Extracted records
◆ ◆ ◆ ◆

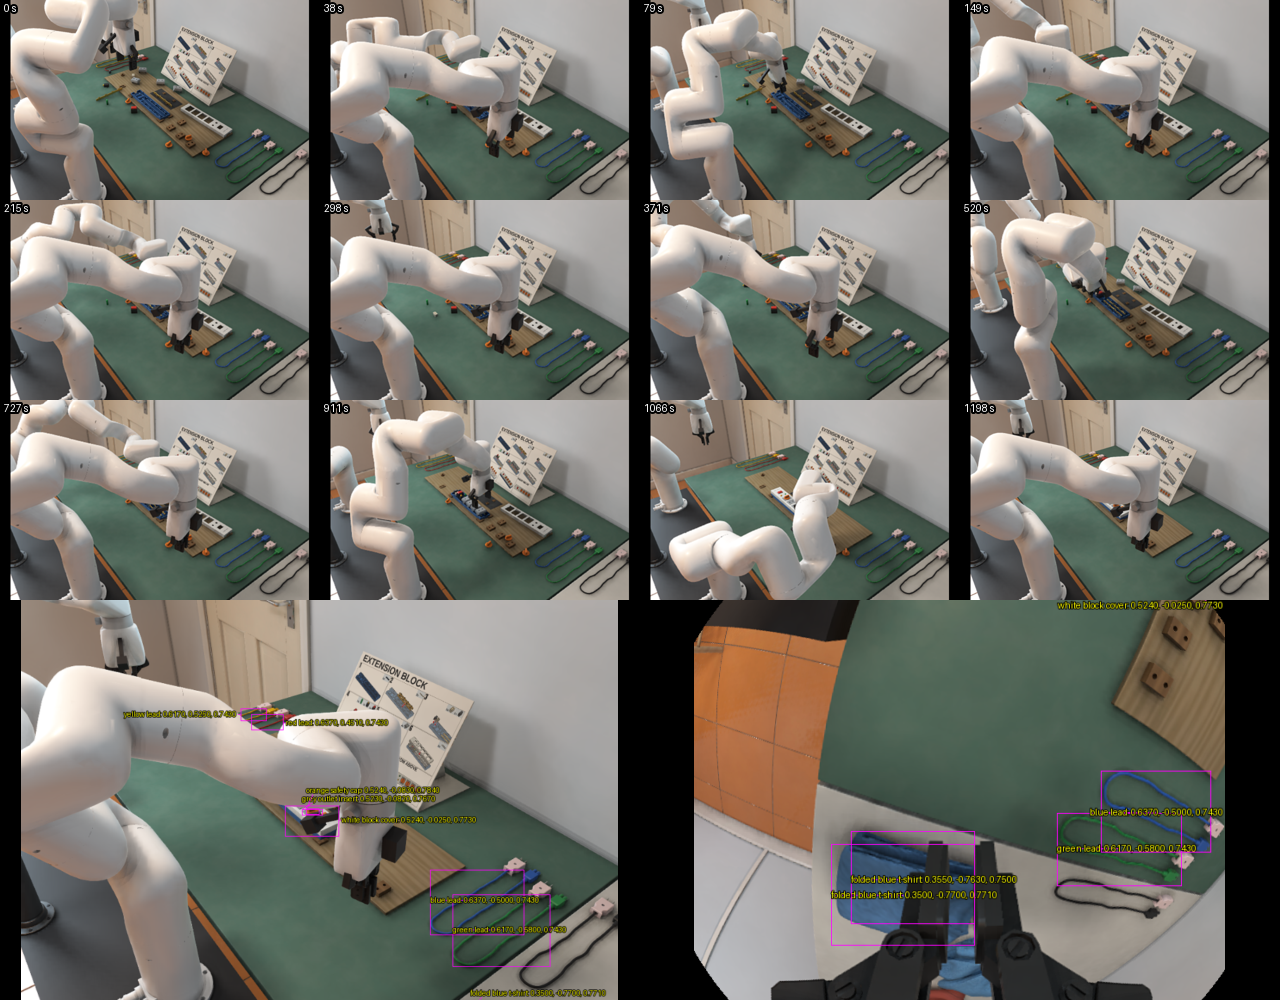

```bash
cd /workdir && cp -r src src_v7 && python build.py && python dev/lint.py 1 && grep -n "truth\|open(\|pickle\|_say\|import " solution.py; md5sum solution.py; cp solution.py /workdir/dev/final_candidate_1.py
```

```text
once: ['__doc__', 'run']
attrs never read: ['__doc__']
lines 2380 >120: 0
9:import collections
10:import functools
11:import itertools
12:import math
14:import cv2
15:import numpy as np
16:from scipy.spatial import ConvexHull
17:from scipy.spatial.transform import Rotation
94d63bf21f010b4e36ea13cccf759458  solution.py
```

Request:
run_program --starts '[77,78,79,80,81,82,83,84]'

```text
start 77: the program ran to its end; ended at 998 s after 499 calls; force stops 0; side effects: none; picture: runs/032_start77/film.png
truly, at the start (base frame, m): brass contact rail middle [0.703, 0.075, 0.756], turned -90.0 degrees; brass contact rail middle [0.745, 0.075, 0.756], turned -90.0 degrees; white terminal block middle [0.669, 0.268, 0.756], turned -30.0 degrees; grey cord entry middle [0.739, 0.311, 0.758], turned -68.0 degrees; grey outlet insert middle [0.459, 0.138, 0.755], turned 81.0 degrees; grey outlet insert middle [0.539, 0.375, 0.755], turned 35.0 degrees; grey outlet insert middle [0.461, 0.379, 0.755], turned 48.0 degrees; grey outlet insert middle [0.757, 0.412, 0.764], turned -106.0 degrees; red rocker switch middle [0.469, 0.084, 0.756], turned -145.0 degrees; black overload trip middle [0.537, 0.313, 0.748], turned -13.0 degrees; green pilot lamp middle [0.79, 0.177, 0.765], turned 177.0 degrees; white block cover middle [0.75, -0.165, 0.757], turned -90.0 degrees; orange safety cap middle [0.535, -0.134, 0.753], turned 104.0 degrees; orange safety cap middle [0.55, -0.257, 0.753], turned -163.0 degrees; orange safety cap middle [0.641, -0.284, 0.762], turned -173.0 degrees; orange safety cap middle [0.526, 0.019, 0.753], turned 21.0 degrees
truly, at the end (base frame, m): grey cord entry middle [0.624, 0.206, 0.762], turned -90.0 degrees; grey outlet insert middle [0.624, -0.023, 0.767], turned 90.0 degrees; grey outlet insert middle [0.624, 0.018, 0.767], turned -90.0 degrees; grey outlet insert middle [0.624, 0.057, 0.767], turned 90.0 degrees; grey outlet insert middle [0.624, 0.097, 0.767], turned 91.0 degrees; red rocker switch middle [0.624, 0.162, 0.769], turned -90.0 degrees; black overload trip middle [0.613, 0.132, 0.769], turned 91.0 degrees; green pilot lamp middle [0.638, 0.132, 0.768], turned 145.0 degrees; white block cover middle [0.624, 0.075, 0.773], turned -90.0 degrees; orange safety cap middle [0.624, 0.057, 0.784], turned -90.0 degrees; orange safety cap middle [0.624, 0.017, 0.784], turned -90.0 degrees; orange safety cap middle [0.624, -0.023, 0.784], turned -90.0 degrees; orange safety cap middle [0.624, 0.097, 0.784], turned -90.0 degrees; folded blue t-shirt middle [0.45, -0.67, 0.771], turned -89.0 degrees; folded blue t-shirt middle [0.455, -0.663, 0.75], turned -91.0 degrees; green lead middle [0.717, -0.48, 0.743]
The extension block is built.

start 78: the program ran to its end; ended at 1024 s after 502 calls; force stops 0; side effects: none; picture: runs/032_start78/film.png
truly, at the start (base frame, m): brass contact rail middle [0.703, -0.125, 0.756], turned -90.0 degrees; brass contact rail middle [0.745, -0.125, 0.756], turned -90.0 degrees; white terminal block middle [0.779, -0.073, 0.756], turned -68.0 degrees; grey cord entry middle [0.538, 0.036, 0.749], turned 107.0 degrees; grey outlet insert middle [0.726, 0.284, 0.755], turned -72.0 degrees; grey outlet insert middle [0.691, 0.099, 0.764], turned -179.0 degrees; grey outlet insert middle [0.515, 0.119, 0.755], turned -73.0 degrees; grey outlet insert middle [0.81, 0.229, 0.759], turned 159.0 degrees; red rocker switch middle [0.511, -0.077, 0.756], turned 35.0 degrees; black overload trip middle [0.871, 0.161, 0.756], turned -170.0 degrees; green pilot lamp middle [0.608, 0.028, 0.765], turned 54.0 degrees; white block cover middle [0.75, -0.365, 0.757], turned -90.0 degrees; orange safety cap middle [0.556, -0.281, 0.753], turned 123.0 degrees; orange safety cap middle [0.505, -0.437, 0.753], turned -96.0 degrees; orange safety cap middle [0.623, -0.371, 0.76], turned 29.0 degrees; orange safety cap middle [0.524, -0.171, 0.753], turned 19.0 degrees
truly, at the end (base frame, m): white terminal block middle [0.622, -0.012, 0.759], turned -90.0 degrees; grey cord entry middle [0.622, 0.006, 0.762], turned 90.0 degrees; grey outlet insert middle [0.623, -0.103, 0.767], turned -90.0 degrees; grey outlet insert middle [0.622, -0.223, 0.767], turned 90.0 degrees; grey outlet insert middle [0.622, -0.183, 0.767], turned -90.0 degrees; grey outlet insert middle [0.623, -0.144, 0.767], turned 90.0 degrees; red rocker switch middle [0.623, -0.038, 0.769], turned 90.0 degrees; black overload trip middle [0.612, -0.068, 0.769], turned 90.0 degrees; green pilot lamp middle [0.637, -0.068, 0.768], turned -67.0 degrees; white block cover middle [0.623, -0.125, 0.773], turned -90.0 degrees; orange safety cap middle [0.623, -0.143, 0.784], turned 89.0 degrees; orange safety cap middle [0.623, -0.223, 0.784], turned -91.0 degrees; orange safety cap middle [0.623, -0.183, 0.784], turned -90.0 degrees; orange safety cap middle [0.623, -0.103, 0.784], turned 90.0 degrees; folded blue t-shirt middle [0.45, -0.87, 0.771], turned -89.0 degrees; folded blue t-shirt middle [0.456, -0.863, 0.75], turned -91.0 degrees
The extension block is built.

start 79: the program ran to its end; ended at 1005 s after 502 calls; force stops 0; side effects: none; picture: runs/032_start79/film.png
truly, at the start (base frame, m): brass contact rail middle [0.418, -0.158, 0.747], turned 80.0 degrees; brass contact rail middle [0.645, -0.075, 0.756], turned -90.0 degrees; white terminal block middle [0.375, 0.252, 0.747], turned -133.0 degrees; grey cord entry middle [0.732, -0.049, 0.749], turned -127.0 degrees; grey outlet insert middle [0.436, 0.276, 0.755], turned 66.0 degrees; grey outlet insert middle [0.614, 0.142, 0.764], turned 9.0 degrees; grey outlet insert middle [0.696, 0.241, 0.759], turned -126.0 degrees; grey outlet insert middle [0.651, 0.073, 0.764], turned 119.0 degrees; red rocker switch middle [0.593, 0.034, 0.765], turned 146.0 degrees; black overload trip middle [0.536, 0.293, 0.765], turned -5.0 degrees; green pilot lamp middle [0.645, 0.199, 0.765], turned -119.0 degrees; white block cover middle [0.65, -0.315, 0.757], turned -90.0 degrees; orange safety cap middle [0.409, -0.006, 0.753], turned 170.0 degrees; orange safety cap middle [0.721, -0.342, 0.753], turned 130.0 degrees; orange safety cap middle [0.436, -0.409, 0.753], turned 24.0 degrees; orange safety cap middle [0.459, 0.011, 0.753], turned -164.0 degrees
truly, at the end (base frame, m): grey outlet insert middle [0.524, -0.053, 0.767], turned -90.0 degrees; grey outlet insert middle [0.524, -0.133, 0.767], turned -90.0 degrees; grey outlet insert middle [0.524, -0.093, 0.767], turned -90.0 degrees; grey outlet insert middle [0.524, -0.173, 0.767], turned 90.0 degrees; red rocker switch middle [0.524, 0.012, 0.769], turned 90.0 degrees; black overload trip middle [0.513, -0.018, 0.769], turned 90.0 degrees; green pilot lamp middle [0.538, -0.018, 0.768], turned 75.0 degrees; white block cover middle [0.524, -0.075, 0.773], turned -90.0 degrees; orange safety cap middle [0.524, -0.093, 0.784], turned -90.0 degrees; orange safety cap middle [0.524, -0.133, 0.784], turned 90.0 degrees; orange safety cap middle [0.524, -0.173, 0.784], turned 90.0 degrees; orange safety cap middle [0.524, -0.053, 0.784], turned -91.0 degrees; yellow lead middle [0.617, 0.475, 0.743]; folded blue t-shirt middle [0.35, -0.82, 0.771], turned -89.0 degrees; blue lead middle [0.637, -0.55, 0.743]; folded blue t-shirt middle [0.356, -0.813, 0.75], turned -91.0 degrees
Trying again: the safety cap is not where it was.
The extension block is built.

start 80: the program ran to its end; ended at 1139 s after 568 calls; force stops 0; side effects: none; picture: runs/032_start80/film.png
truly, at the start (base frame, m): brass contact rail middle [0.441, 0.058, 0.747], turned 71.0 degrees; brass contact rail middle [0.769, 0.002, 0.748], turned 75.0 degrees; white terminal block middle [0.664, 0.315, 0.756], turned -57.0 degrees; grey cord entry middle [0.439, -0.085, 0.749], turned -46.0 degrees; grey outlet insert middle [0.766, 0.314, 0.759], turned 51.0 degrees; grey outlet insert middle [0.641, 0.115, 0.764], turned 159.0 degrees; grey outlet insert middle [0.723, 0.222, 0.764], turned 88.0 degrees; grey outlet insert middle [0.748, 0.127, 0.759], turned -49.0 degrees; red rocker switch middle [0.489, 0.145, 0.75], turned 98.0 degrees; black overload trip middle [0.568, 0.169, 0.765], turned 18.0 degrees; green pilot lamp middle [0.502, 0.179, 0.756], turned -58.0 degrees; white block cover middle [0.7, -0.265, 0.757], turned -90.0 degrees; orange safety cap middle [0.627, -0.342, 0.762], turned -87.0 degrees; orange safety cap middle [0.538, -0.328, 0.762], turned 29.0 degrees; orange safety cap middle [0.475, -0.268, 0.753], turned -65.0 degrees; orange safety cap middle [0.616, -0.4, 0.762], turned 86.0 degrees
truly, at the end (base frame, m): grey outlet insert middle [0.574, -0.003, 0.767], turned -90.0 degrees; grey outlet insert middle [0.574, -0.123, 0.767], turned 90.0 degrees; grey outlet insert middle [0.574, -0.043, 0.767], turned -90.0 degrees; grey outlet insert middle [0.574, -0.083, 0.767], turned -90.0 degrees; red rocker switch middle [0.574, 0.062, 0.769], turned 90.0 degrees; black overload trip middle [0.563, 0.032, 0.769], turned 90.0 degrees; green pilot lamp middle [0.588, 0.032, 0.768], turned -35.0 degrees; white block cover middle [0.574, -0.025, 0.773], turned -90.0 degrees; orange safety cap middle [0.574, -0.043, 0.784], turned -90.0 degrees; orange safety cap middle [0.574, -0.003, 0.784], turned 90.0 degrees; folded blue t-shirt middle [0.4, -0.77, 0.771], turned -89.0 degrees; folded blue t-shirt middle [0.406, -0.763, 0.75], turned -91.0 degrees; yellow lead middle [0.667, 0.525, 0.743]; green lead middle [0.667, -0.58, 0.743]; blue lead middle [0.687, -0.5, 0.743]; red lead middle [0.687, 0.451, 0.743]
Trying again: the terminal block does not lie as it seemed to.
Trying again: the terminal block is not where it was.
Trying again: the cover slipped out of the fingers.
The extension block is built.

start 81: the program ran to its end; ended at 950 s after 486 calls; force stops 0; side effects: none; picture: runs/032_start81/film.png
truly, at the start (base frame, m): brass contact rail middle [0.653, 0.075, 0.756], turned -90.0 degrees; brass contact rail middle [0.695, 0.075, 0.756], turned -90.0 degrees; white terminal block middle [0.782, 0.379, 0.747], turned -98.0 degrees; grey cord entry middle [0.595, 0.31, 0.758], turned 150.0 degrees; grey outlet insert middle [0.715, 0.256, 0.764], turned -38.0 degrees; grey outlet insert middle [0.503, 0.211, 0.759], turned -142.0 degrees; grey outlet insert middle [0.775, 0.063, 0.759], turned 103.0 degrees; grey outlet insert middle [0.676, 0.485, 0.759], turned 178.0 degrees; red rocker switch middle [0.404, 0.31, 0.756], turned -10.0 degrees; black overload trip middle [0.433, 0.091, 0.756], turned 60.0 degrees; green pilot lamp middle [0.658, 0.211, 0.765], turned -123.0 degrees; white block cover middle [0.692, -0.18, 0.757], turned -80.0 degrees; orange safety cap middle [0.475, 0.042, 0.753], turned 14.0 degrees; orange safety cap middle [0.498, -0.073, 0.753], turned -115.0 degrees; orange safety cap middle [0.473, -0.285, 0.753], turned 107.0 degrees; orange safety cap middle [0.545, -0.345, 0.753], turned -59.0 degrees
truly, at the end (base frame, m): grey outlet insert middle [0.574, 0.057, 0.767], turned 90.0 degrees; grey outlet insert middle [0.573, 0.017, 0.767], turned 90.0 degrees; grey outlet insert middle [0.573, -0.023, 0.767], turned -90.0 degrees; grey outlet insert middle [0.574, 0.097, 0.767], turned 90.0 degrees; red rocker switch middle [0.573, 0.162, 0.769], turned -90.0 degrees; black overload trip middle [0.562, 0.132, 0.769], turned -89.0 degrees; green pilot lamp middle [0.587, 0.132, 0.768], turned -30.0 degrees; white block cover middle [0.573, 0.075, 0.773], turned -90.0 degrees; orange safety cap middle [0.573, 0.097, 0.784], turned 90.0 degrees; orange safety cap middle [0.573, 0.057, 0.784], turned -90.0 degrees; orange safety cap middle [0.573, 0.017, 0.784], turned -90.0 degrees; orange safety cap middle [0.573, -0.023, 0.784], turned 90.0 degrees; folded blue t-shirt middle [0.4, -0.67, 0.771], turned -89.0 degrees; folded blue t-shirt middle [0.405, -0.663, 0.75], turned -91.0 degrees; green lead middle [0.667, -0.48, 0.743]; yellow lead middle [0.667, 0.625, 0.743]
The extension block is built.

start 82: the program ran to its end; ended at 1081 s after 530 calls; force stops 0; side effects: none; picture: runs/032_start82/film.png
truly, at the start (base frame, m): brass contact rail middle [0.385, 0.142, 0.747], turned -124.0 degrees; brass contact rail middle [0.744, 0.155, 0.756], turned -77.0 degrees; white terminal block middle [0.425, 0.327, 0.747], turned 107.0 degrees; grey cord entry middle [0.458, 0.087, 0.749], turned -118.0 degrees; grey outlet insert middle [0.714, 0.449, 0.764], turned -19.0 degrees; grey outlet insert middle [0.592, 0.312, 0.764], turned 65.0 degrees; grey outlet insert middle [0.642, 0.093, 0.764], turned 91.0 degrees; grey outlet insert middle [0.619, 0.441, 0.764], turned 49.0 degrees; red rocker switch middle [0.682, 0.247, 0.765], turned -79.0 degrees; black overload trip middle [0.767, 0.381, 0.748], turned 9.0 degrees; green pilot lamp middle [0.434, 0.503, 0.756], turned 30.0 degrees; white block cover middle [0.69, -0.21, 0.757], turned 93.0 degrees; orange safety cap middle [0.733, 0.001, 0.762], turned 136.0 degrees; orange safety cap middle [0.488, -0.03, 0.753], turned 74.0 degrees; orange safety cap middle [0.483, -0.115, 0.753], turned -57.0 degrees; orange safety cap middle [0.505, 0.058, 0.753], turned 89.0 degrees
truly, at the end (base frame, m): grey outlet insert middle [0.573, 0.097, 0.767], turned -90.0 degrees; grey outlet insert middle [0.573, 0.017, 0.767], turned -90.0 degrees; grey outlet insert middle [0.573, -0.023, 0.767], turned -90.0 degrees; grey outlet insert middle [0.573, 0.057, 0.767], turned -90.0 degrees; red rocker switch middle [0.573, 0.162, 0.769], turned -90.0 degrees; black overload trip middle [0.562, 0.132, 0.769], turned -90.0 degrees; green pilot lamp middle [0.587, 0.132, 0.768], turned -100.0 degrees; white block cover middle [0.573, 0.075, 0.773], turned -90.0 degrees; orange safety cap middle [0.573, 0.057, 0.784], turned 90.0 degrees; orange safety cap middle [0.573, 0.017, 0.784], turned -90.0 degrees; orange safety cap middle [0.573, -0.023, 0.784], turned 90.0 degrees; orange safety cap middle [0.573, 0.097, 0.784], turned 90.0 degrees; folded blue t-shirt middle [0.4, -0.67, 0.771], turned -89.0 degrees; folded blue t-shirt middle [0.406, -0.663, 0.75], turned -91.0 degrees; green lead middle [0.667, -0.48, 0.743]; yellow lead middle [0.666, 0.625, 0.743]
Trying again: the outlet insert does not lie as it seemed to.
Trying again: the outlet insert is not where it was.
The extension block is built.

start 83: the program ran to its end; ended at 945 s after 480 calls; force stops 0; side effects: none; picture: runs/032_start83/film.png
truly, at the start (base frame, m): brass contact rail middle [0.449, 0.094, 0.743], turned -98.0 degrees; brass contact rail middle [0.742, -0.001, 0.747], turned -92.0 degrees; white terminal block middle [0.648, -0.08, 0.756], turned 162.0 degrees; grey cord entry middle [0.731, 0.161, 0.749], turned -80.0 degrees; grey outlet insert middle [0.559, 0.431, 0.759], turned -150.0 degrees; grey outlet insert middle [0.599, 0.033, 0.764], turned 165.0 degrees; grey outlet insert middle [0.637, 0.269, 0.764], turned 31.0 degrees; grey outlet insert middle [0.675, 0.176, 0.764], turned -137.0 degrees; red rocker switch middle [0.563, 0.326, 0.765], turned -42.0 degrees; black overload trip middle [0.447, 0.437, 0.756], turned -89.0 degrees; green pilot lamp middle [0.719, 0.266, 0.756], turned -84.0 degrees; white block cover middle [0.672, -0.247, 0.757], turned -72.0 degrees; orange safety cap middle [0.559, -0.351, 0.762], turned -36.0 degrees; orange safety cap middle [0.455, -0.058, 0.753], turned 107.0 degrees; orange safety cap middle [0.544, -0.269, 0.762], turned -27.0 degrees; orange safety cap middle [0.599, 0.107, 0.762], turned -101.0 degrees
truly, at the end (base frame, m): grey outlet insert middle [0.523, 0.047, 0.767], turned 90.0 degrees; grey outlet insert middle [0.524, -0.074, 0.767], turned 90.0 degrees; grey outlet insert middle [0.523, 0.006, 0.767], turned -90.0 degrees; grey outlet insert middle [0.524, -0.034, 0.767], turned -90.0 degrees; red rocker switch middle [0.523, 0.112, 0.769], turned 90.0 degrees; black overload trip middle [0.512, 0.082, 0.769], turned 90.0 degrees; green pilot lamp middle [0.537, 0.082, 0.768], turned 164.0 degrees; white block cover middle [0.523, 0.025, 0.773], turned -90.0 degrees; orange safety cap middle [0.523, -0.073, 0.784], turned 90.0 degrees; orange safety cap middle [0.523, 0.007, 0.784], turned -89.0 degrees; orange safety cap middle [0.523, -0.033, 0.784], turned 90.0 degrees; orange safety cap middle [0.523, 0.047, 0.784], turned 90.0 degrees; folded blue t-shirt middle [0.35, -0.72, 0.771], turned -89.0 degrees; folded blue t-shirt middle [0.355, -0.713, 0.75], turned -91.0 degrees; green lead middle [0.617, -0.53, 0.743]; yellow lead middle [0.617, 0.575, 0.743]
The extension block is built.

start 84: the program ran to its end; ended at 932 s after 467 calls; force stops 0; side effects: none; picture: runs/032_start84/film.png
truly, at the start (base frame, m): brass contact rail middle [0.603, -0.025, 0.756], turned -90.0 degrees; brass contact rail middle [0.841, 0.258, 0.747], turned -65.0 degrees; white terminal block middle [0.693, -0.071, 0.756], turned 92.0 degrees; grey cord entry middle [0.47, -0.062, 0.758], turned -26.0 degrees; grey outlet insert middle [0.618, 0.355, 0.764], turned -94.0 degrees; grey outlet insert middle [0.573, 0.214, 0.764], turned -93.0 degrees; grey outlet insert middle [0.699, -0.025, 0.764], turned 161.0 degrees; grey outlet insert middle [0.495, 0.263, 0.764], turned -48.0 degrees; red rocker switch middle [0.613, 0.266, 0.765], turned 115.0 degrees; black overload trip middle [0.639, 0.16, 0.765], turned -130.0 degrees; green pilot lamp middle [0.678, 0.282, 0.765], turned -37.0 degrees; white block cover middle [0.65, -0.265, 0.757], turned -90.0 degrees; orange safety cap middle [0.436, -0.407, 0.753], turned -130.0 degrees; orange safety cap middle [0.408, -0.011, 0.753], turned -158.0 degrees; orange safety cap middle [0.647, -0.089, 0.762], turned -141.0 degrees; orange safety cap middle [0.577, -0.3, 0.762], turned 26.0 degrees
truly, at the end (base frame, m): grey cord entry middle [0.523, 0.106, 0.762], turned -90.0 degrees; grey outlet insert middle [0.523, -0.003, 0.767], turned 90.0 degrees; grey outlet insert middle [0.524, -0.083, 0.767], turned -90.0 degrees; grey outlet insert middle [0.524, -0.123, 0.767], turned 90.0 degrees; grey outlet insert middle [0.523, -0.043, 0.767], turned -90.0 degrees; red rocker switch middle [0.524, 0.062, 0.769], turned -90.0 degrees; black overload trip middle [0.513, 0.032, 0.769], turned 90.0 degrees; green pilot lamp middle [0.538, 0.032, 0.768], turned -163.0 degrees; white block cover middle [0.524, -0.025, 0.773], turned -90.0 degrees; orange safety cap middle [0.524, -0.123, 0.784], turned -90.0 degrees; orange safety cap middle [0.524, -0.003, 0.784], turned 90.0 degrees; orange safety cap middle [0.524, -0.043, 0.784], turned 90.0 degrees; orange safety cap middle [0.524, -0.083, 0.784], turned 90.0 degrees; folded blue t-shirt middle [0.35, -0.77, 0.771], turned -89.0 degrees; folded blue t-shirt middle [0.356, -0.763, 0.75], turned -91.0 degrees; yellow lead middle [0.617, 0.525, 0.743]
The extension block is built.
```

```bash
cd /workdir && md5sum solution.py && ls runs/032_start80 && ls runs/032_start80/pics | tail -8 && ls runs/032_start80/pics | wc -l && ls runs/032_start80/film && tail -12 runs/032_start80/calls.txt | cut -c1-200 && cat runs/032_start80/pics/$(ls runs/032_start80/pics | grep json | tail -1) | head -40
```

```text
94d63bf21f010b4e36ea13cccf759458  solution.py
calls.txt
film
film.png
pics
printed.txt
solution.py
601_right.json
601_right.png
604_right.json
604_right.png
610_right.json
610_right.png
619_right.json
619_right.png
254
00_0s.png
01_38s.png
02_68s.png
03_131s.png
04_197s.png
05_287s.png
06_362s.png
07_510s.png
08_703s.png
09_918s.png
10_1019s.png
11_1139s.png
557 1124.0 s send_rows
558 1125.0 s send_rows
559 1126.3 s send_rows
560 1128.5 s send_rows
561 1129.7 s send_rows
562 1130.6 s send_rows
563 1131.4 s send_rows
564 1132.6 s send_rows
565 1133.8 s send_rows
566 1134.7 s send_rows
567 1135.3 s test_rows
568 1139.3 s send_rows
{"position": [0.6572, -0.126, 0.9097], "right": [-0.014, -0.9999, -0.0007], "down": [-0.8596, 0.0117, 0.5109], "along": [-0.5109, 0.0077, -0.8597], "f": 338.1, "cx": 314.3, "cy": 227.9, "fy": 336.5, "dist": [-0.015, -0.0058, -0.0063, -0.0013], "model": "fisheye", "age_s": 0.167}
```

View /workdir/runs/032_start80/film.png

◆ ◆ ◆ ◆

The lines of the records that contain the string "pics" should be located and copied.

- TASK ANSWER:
cd /workdir && md5sum solution.py && ls runs/032_start80 && ls runs/032_start80/pics | tail -8 && ls runs/032_start80/pics | wc -l && ls runs/032_start80/film && tail -12 runs/032_start80/calls.txt | cut -c1-200 && cat runs/032_start80/pics/$(ls runs/032_start80/pics | grep json | tail -1) | head -40
pics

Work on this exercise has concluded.